7.   Remember that your words and gestures will instruct.  For example, when you have measured the intraocular pressure and you say in a definitive, authoritative tone, “Your intraocular pressure is 15,” the patient will conclude that you really know that the pressure is 15.  (That is bullshit.)  Of course you do not know the pressure is 15 mm Hg.  Furthermore, the pressure could easily have been 10 or 20 one hour earlier, or 10 or 30 that evening.  On the other hand, if you say something like, “As I measure your eye pressure just now, it is somewhere around 15,” you will be instructing the patient in the difficulty of determining exactly what intraocular pressure the person has.  When one looks at the second visual field and says, “Your visual field is worse.  You had 4 decibels of loss last time, and you have 8 this time,” the patient concludes that they are twice “as bad” as they were before.  Of course that is nonsense.  A field change from 4 to 8 decibels may not even be significant.  Indicating to patients the softness of all these values is a critically important part of educating them.  Everything we do or say educates patients in some way.

8.   When you think you have said something especially brilliant, ask the patient what she understood you to say.  Then be prepared for a huge deflation.  But do not take it negatively.  Recognize it as an opportunity to clarify, to engage the patient more fully, to understand the patient better and to have them understand you better so that at the end of the conversation they feel that they have really moved ahead in being able to control their own lives.
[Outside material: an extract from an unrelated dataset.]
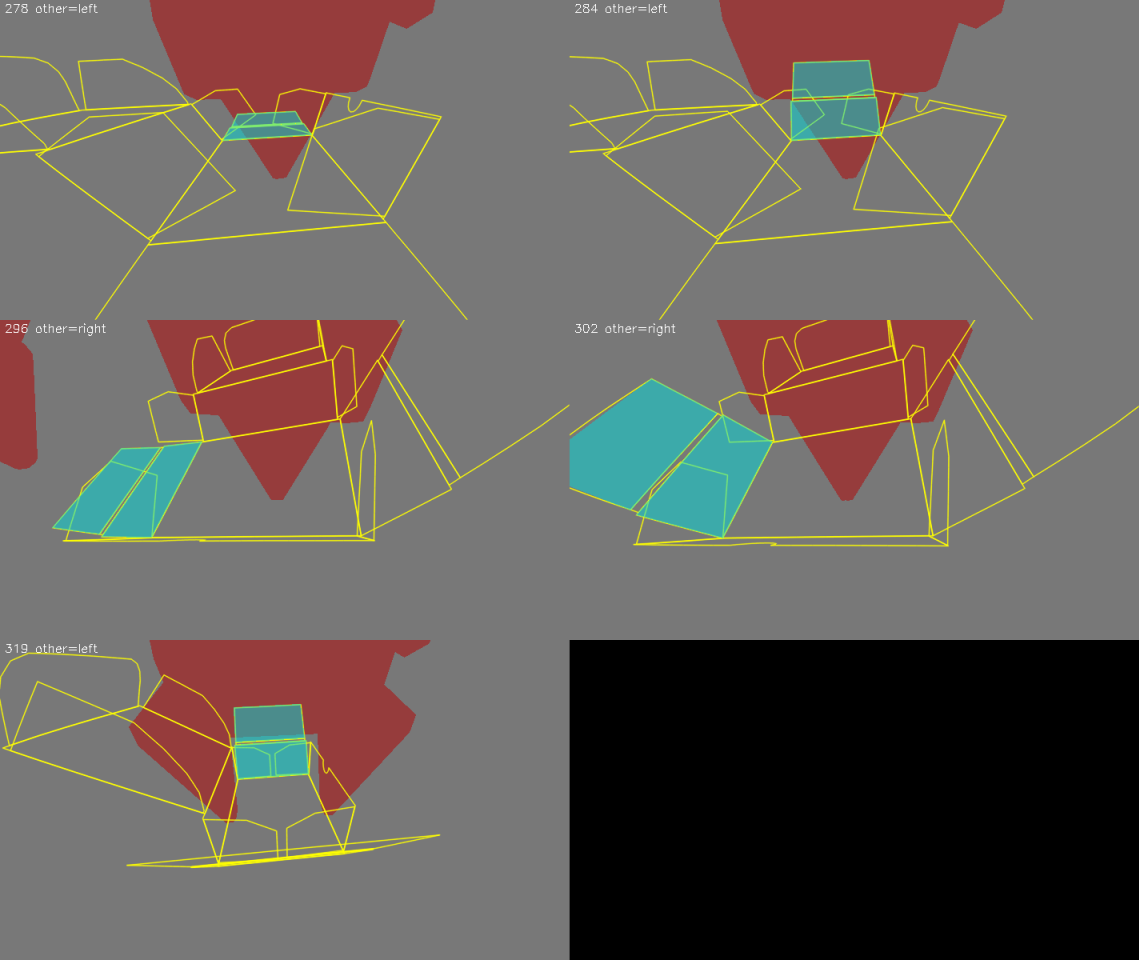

9.   Finally, remember that your final comments to your patients will remain with them for months or years.  Consider a patient who has had a guarded filtration procedure three months before, and at this three-month visit you note that the visual acuity is one line worse, and the person has mild bleb dysethesia, and an intraocular pressure around 12 mm Hg (which is where you wanted it).  The parting statement to that patient could be, “I am sorry your eye is so uncomfortable and that your vision is worse.  Let’s hope it clears up.  It is important that I see you again in six months.”  That patient will leave discouraged and will be apprehensive for the entire six months.  On the other hand, the parting comments to the same patient could be, “I am very pleased with the result of the surgery.  I know that you now have mild irritation, but I also know that you can tolerate that.  When the eye feels irritated, blink several times and that will almost certainly make the eye feel better.  Your sight is still excellent, and the likelihood is great that you will keep your vision for the rest of your life.”  (As you say that you hold their hand and look them directly in the eye, because you are genuinely pleased.)  “I am eager to see you again in six months.  You are a real inspiration to me.”